О суде над преподобным и его казни обстоятельно рассказывает особая повесть, составленная под сильным впечатлением скорбных событий послушниками Брестской обители святого Симеона, почитателями святого Афанасия. «Что мы видели своими глазами, что могли узнать от других людей о муках и отшествии из мира сего покойного отца Афанасия, нашего игумена, о том пишем и свидетельствуем. Кто-то недобрый в то время поднял войну с казаками: и встали великое преследование и неосновательное подозрение от иноверных на бедную Русь во всей короне Польской и великом княжестве Литовском. Покойный отец игумен уже не говорил ничего, противного униатам, сидел себе тихо в монастыре в то тревожное время. Вдруг паны из каптуровых судов[13] воеводства Брестского по навету пана Шумского, в то время капитана королевской гвардии, прислали несколько человек шляхты в наш монастырь, чтобы взять игумена в замок. А был тогда день субботний, именно 1 июля, и покойный сам служил литургию в храме Рождества Пречистой Девы Богородицы в другом своем монастыре[14].
Когда он, находясь у престола, заметил в церкви, как раз во время пения «Иже Херувимы», шляхту, за ним пришедшую, – сильно встревожился, как бы впал в забытье и стоял долго, ничего не совершая, так что можно было пропеть Херувимскую песнь в другой раз. Потом оправился, опять начал служить и всю литургию окончил чинно. А по окончании обедни выслушал от шляхты, что она пришла за ним, и немедленно, никуда не заходя из церкви, взявши с собой другого брата, пошел в замок. Там, став перед панами судьями, начал сперва громко говорить им и с почетом к судьям привел то, что святой апостол Павел был перед царем Агриппою и считал себя счастливым, так как знал, как ему защищаться (см.: Деян. 26, 1–2). Но паны судьи отнеслись с презрением к речи покойного игумена и, не слушая больше, приказали доносчику, названному пану Шуйскому, начать докладывать дело против него о посылке каких-то листов и пороху казакам. А отец игумен отвечает на это: «Милостивые паны! Это клевета и ложный вымысел, будто я посылал листы или порох казакам. Ведь вы имеете немало дозорщиков, пошлите за ними, и пусть они покажут, если я когда-нибудь и куда-нибудь отправлял порох. Что касается листов, то пусть ябедник приведет какое-нибудь доказательство, что я посылал их, как он клевещет». Тогда немедленно послали доносчика Шумского и других при нем, чтобы перерыли наш монастырь и отыскали порох и листы. А когда ничего не нашли там и уже уходили назад, доносчик отрыгнул злобу свою и сказал гайдукам[15]: «Что же вы не подкинули какого-нибудь мешочка с порохом и не донесли, что нашли тут у монахов».

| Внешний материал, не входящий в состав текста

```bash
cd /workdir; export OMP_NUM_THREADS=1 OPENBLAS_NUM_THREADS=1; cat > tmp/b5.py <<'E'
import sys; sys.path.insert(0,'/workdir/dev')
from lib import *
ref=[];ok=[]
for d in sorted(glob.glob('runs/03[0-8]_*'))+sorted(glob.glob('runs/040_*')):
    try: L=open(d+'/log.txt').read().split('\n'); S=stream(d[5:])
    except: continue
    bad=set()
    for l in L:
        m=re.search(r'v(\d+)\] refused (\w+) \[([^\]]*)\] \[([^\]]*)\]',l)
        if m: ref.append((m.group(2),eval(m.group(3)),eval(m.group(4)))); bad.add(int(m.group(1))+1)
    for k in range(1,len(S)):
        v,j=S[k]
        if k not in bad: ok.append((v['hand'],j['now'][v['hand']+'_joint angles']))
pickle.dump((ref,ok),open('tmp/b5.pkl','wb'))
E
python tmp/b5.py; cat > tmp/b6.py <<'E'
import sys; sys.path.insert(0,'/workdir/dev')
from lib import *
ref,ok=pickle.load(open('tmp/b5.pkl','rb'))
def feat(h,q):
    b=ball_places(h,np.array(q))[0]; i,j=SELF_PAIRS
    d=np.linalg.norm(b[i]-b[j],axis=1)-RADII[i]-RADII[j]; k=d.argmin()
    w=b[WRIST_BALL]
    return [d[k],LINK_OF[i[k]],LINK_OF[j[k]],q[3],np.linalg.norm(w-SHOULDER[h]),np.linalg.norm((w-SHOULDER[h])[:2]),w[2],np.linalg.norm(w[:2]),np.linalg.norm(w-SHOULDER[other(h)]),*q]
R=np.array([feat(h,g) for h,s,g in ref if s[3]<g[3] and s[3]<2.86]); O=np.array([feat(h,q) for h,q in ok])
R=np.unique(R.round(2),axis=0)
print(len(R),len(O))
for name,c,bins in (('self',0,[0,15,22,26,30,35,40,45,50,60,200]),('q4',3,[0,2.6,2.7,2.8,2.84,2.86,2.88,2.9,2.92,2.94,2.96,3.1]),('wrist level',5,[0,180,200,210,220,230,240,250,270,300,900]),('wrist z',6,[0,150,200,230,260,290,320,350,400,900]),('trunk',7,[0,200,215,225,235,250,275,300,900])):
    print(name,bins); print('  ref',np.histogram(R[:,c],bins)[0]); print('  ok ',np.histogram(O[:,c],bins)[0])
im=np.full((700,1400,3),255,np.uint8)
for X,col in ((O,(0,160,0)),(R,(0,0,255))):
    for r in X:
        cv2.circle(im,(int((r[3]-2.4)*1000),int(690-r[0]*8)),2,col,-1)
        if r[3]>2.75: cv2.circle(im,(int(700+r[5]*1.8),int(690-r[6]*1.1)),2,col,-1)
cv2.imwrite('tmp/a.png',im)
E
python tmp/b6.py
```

Увидали затем и сами паны судьи, что не было никаких доказательств вины игумена, а одна только пустая молва, вернее клевета, и успокоились. Но стали допрашивать о другом предмете и сказали: «Но ведь ты унию святую бесчестил и проклинал?» Положивши на себя знамение креста Господня, покойный отец игумен в ответ на это произнес: «Ужели, милостивые паны, вы за то велели мене явиться к вам, что я бесчестил и проклинал вашу унию? Что я говорил на сейме в Варшаве перед его милостью королем Владиславом IV, господином своим яснейшим, и перед пресветлым его сенатом, что всюду провозглашал по воле Божией, то утверждаю и теперь пред вами: проклята ваша теперешняя уния, и ведайте по сущей правде, что если ее не истребите в своем государстве и Православной Восточной Церкви не умирите, навлечете на себя гнев Божий». А сказал это громким голосом, чтобы и те, кто был поодаль, могли хорошо слышать. Сейчас же на эти слова некоторые крикнули: «Казнить, четвертовать, посадить на кол такого схизматика!» И уже начали было его толкать от одного к другому и рвать во все стороны. Но паны судьи велели всем на время из избы выйти и, потолковав между собой, говорят отцу игумену: «Ты заслужил, чтобы тебя сейчас же предать позорной смерти (и она не минет тебя). А теперь мы приказываем взять тебя в темницу, пока не получим какого-либо указания из Варшавы».